Dragging myself back to where I am house-sitting in Muizenberg (having no home of my own), I feel consumed with self-loathing and despair so intense I want to crawl out of my own skin. Were it not now so familiar (hence better understood and resisted), the urge to suicide might be overwhelming.

I am bipolar. “Manic depressive” is the phrase the world is more familiar with. Carbamazepine is a “mood stabiliser”.

In the past six months, I have been almost entirely unable to work, have lost a treasured relationship, a home, several work opportunities, my self-esteem, 99% of my usually abundant supply of hope and optimism, and thousands of rands on, so far, useless pharmaceuticals and a psychiatrist of intermittent competence.

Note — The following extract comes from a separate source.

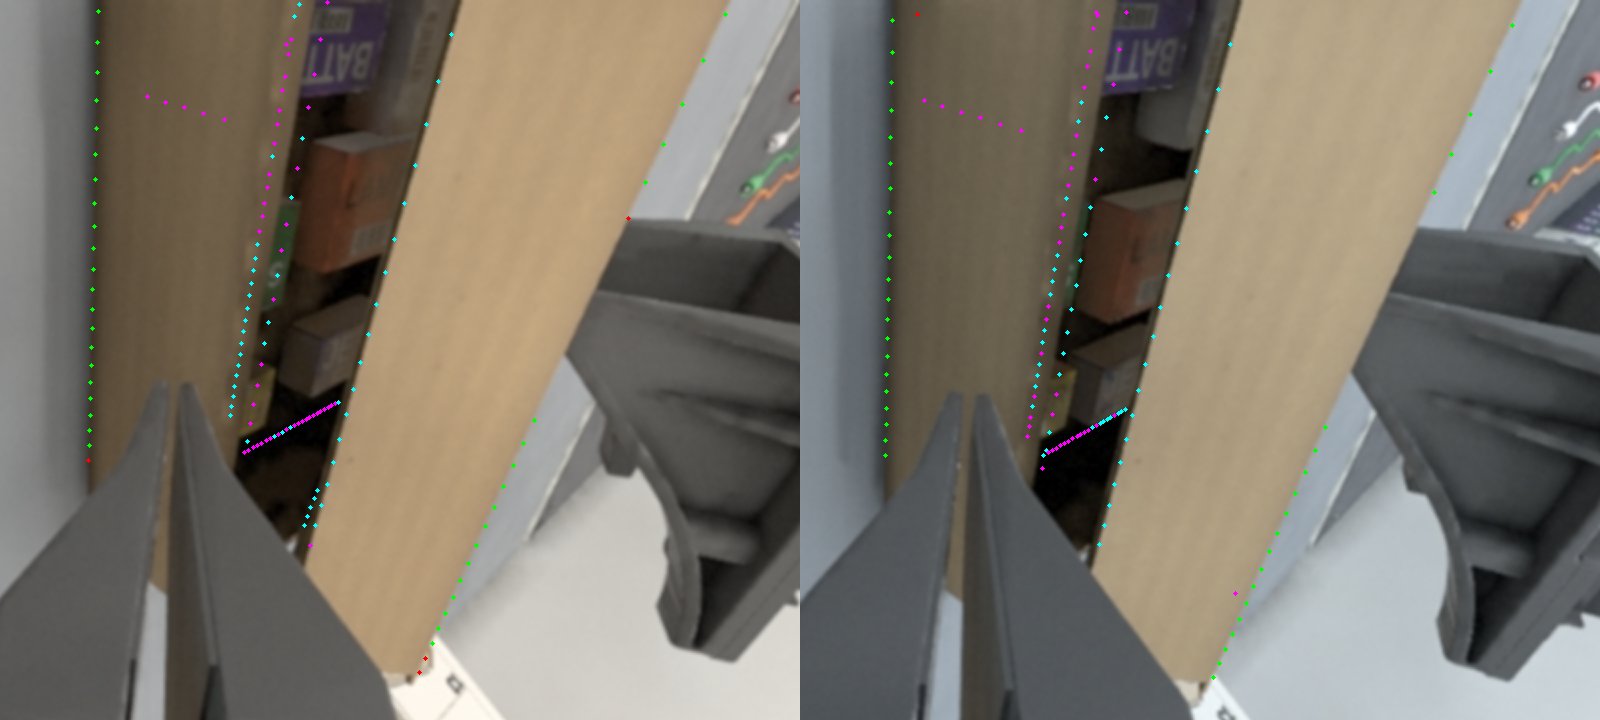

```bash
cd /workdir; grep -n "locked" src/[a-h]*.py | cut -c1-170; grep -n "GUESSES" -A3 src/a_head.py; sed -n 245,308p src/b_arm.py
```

I have been forced to ask my parents to bail me out of debt. I am months overdue in completing a sizeable report for an HIV NGO.

If you think bipolar disorder is a mental disorder, think again. Actually, please rethink your entire categories for “mental” and “physical” illness. It is past time we abandoned our simultaneous notions that overtly physical illnesses are unrelated to the workings of the mind, while illnesses such as depression are unrelated to the malfunctions of the body.

These contradictory notions are expressed in conventional medicine’s treatment of so many ills as purely physical and in the abiding popular notion that succumbing to depression is malingering. In fact, bipolar depression is a physical illness, which happens to have predominantly mental symptoms. You can’t “snap out of it” any more than you can snap out of having a broken leg.

How do I know that depression is a physical illness? Well, the painful sensitivity, poor concentration, suicidal thoughts and emotional abyss of depression comes with these physical symptoms: fatigue, disrupted sleep, reduced stamina, unpredictable and random bodily pains, and a greatly diminished sex drive. It can be treated most directly, physically, by the skilled use of mood stabilisers and antidepressants, electro-convulsive therapy (shock treatment) and some new forms of direct magnetic stimulation of the brain.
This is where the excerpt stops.